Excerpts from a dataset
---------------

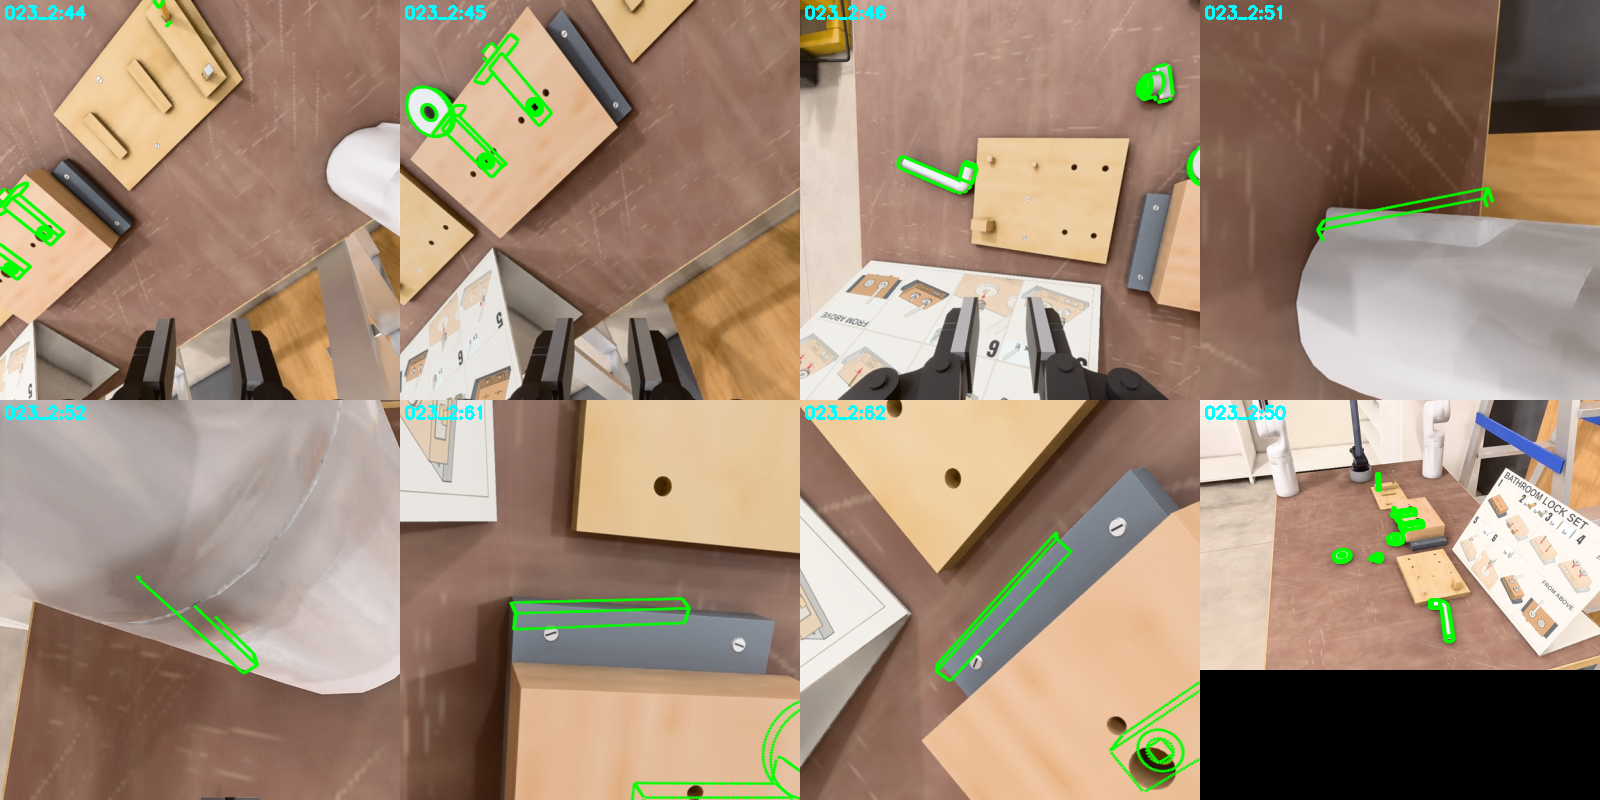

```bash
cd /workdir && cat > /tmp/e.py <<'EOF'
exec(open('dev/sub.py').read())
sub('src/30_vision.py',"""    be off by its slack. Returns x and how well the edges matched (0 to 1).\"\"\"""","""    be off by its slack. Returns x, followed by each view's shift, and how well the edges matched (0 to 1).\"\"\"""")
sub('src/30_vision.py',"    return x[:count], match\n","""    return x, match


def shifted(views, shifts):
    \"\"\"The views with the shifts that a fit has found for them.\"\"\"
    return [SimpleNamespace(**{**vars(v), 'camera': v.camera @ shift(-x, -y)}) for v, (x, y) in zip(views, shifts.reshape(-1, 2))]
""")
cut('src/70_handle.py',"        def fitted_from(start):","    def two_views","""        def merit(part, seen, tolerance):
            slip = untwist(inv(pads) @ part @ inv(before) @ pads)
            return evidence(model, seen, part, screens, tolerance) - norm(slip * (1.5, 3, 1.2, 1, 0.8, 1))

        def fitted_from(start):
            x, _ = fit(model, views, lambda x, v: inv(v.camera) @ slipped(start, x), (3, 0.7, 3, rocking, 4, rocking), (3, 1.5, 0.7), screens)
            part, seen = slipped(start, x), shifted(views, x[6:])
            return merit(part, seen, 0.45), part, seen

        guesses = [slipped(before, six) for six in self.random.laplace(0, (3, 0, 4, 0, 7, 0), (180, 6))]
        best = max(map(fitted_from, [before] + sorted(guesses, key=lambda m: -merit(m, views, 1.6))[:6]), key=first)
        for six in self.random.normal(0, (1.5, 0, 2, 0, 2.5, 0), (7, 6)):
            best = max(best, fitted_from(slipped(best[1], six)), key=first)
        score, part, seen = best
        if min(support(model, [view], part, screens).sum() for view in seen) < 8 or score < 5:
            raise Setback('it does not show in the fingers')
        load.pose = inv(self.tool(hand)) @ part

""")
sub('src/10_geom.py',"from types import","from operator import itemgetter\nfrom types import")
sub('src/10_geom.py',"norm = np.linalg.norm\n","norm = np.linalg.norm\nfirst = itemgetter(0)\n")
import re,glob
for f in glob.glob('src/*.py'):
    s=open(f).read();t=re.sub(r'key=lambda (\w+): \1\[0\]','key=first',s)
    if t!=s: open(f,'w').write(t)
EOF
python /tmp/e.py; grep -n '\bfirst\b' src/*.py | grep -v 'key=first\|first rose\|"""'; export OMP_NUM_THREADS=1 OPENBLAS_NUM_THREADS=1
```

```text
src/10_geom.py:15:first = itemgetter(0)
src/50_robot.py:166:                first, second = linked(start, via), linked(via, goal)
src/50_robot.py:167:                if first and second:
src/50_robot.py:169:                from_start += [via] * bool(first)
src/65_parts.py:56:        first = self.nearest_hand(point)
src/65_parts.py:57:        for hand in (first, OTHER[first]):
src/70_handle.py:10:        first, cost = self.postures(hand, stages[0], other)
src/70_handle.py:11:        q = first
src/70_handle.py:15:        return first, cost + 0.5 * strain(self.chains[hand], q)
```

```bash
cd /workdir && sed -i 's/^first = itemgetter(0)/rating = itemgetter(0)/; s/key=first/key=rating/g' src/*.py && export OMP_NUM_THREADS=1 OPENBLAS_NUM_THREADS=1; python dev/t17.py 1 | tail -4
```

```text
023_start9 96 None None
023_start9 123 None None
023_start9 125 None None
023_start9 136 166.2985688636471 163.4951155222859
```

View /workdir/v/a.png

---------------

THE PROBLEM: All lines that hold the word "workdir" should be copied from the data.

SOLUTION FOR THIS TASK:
cd /workdir && cat > /tmp/e.py <<'EOF'
cd /workdir && sed -i 's/^first = itemgetter(0)/rating = itemgetter(0)/; s/key=first/key=rating/g' src/*.py && export OMP_NUM_THREADS=1 OPENBLAS_NUM_THREADS=1; python dev/t17.py 1 | tail -4
View /workdir/v/a.png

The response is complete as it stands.